And when the 2008-09 preseason AP poll unanimously picked UNC No. 1 – the first and only time that has happened – it was obvious that the snowball effect had delivered an iceberg down the quaint streets of Chapel Hill. But a funny thing happened on Dec. 3 in this very building – North Carolina quite possibly surpassed those irrationally deranged prospects by routing No. 12 Michigan State, 98-63, a mere 92 miles from its home campus in East Lansing.
"I think it's potentially the best team we've played against over the years," Michigan State head coach Tom Izzo told reporters on that snowy night in Detroit. "… They're definitely one of the best teams I've seen in my 25 years at Michigan State."
The Tar Heels were 8-0 and seemingly invincible, outscoring their opponents by an average of 30.4 points per game, while drilling 51.4 percent of their shots and holding their challengers to 37.4. Granted, there were some lesser-known schools on that early stretch of schedule, but Kentucky, Oregon and Notre Dame also joined the Spartans in embarrassing losses.

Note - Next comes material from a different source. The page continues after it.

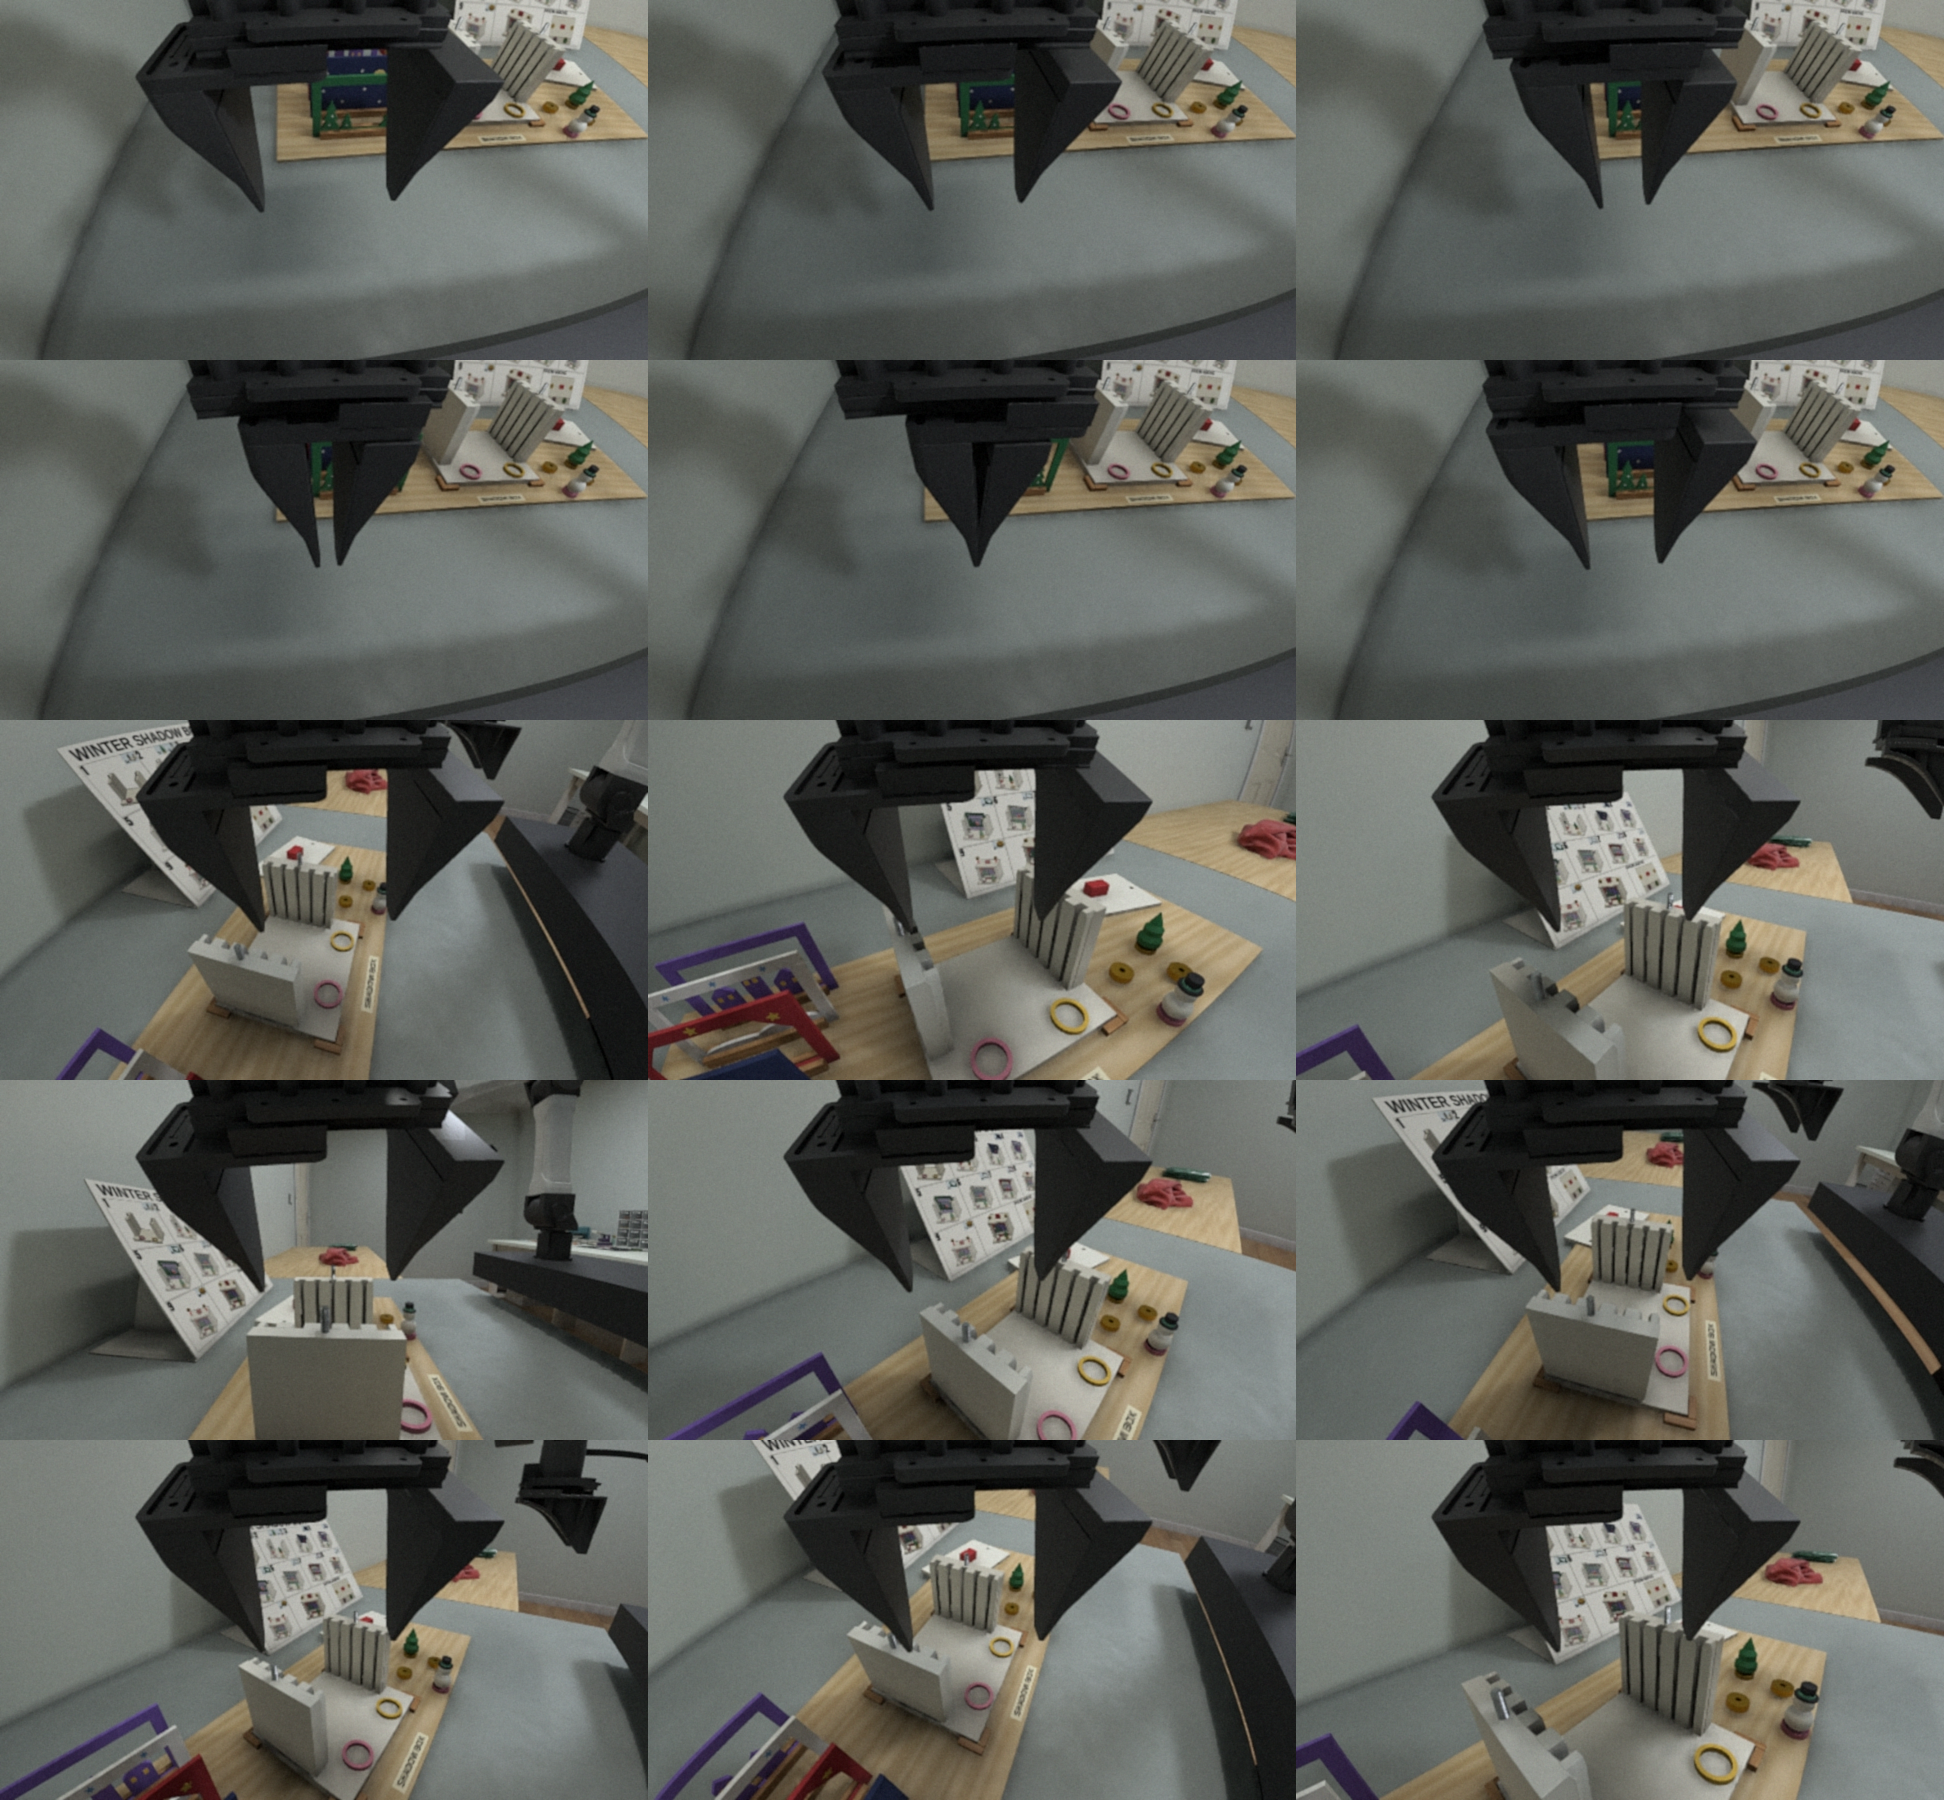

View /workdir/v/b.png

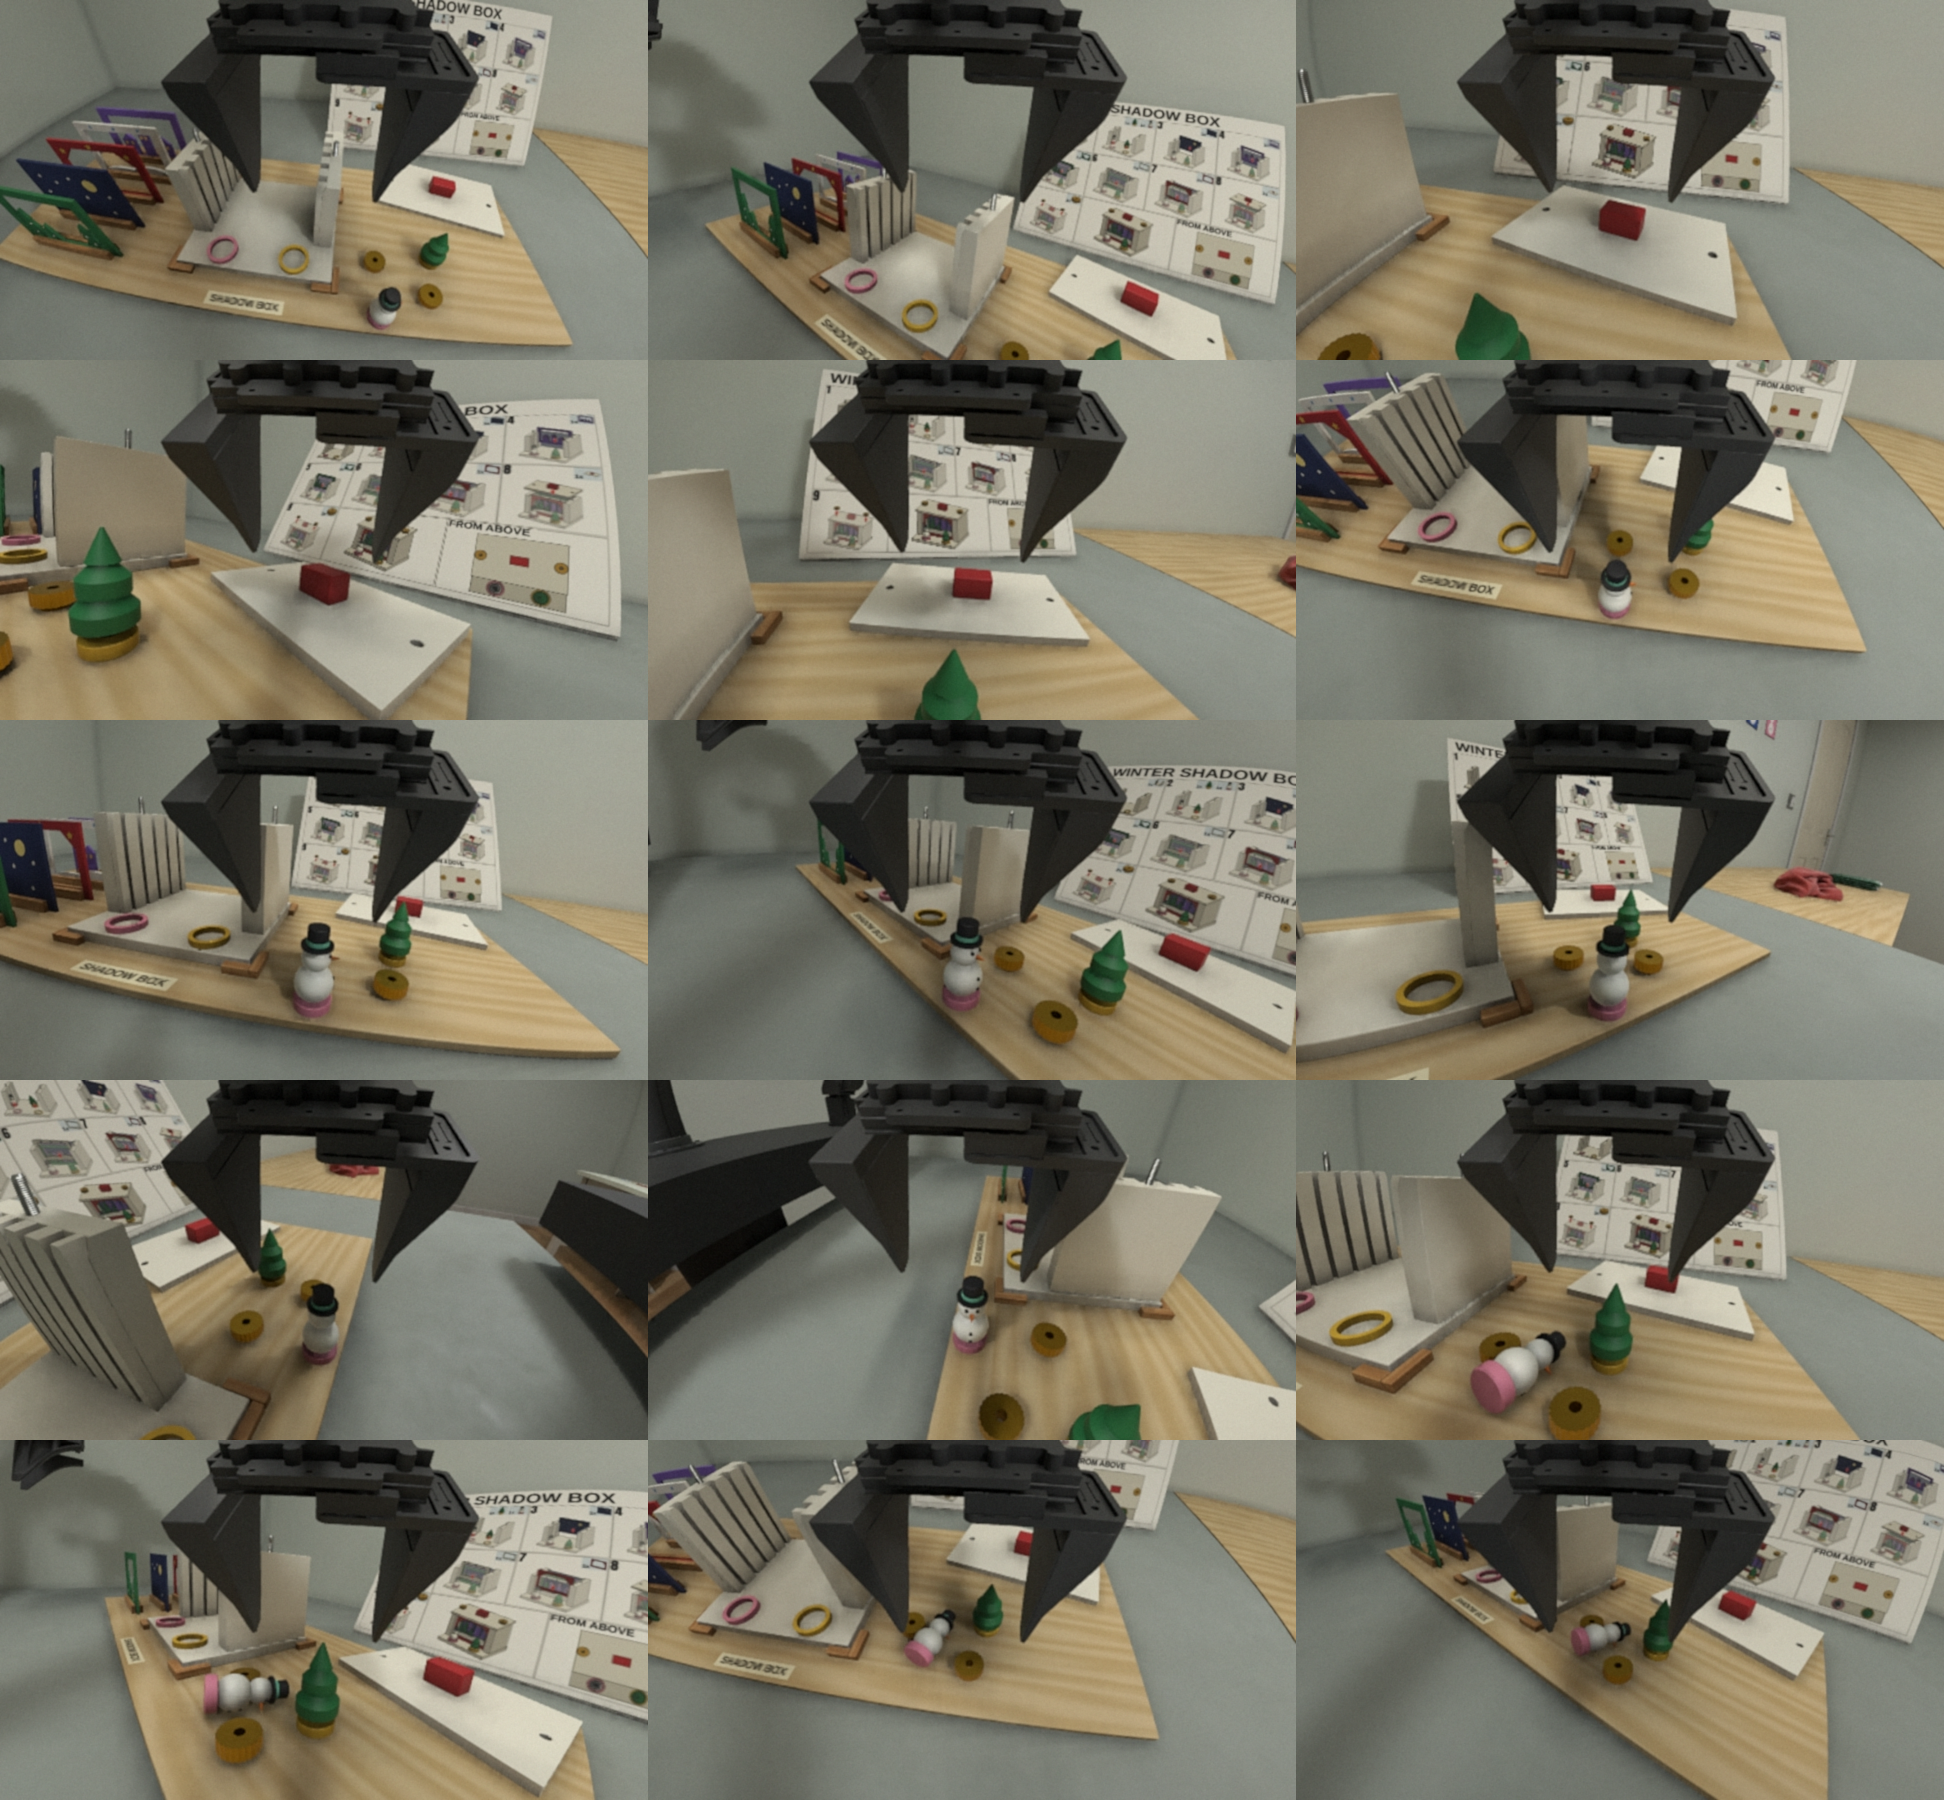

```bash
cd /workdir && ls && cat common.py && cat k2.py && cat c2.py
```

But then fall semester finals arrived at North Carolina and a 10-day exam break proceeded to do what no team had done in the previous three weeks – make the Tar Heels mortal again. The 40 minutes of high-level, burning-intensity play that had been on display through eight games was replaced with a more relaxed, sometimes overconfident model.
UNC managed the remainder of its nonconference schedule unscathed, but fell to a 0-2 start in ACC play after losses to Boston College (85-78) and Wake Forest (92-89).
"Coach Williams always says that some of the guys got fat and happy," senior guard Bobby Frasor said on Friday. "And even looking back on it at the time, Michigan State wasn't full strength when we beat them. Notre Dame, it turns out, wasn't as good as the top-10 team [people thought] when we beat them.
"So those wins that we had early didn't look as impressive as they did, so I guess people were building us up bigger than what we were. To have a couple of losses early on kind of humbles you, but at the same time, it was good for us."
What followed was a bumpy ACC road in which two more defeats were magnified exponentially and tough road wins were scrutinized ridiculously. Expected contributors on the Tar Heel roster missed 82 games of action due to injuries and suspension, but while other programs were commended for overcoming their adversity, North Carolina received no such reprieve.
So it comes as no surprise that after a four-game tear through the NCAA Tournament – UNC is winning by a 22.5-point margin, shooting 50.4 percent and holding their opponents to 39.8 percent – that the Tar Heels are the ones that endured a chorus of questions on Friday about how they felt as the overwhelming favorites to take home the 2009 national championship.
With Hansbrough and Ellington positioned in the spotlight behind a NCAA dais and nearly 100 media personnel onsite and millions of fans watching on television, a reporter asked about their role as favorites here in Detroit, considering all of the difficulties Michigan State, Connecticut and Villanova have encountered during their road to the Final Four.
UNC's four-time All-American pointed out his program's own share of adversity throughout the season, but it was the Tar Heel's smooth shooting 2-guard that hammered home the reality of the situation.
"I guess you're saying that people expect us to be here," Ellington replied. "In a way, you know, we always had those expectations. That's part of being a North Carolina basketball player. People have those expectations of us. This is what we work for. So, we don't mind being the favorites, we don't mind people saying we're supposed to be here, because this is what we worked so hard for."
Roy Williams nearly echoed his junior's comments, saying that while it's nice to occasional wear the underdog tag – such as UNC did during the '05-'06 season – being expected to win is a much more alluring compliment.
"You have to prepare every day," Williams said. "You have to do the job. You can't be too concerned about people saying things, particularly if they don't really know what they're talking about."
Despite North Carolina's last three opponents connecting on more than 44 percent of their field goals, the Tar Heels believe that they are better defensively now than they were four months ago.
"I think so – I think we're pretty close to that," Green said when asked if this team is playing as well as the last version that arrived at Ford Field. "If not, better than that. I think defensively we're making big strides. We're doing a lot better defensively and talking and helping each other, and I think that's going to be key, because you're not going to win any games without playing defense. We can score and we've shown everybody that we can do that, but you're not going to outscore everybody."
North Carolina may very well be the favorite this weekend in Detroit, but to heap too much praise on this group of kids is a slight to the other solid programs joining UNC in the Motor City. And while no question is as comical as the NCAA's use of a burning tire for its tournament logo, inquiries about this season being a failure minus a national championship are certainly close.
"We don't have to have a national championship to validate our team, because we're here in the Final Four two years in a row and we've had good records," Lawson said. "But [a title] would put an exclamation point on the season."